Just this morning I posted to Facebook this image by my friend, the artist, Ray Mack, with the caption, “Always relevant.”

The jets stop.
We finally fall asleep on the couch, away from the windows.
In the morning I write:
“It's like waking from a dream today. Aside from the unusual quiet, things are "back to normal" whatever that means. I guess we'll find out soon. Turkey is one scrappy and resilient country. It's young and it's old. It changes fast here and in some ways it changes slowly. Together we'll see what's next.”


It’s quiet, but sort of normal. There are a few cars out and a few people walking around. Not the average crowd, but not a ghost town. On Twitter I see images of young soldiers being dragged, stomped and lynched by mobs of (civilian) men, while I was sleeping. The soldiers look so young. They are clearly terrified. I am shocked that some of these images are just a block or two from our house.


My husband tells me he is headed to the Asian side to finish some business. “Really, do you have to go today?”
"Well, I have an appointment,” he says, “..and the ferries are running.”
OK…


At the house by myself, I call Işıl and we decide to go to the pool.
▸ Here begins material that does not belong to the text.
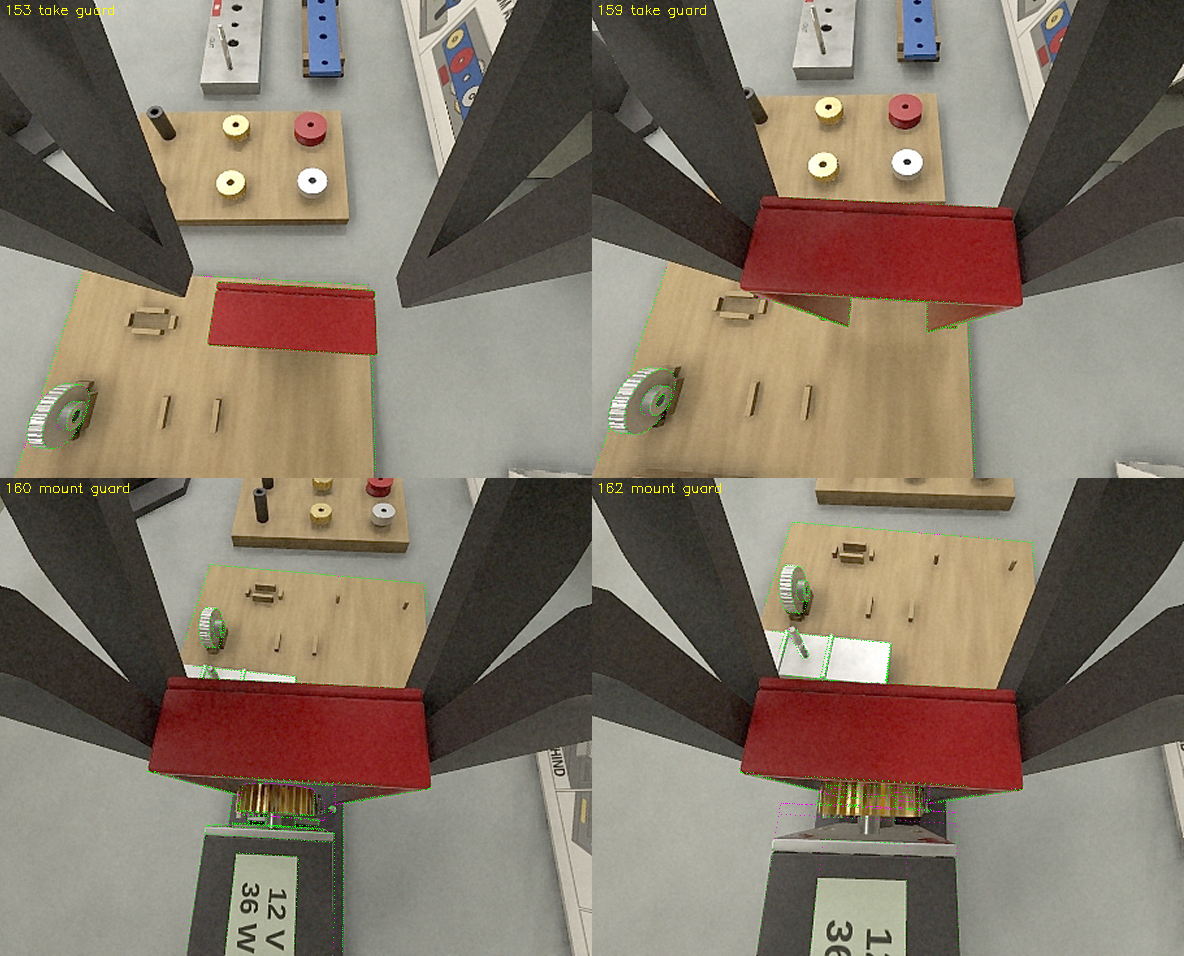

It’s too hot to stay inside and the pool is pretty secure - it's in a hotel where they are holding the UNESCO conference and where Saudi Princes often stay when they're in town. Typically, I pass through one two or three levels of security to enter, but not today, for some reason. On my way to meet her I see bullet holes in some of the buildings, shop windows and planters. Some windows have been shot out all together, but the glass has been cleaned up. It’s not very obvious that anything happened. We swim and consider the absurdity of it all, “Pool d'etat,” she says and we laugh uneasily.


People have asked me - “As an American, what did it feel like?” All I can say is, at that moment - when the jets were buzzing our house, I thought, “I don’t want to die.” I thought about the Syrians living in Turkey who fled this type of horrifying violence only to relive it here, in the only country willing to shelter them. I thought of Iraqis who saw their cities destroyed in airstrikes and Palestinians who return mortar fire with hand-thrown rocks. I thought of Europe during WWII who suffered relentless air bombardments, “Keep Calm” they said, “Carry On,” they said. I thought of Kurt Vonnegut and Dresden. I thought of everyone who ever lived through an air strike and the ones who didn’t live.
Will they drop a bomb on us where we sit, here in our home?
Will the plane get shot down and land on us, as we sit on our couch?

I didn’t feel American. I felt human.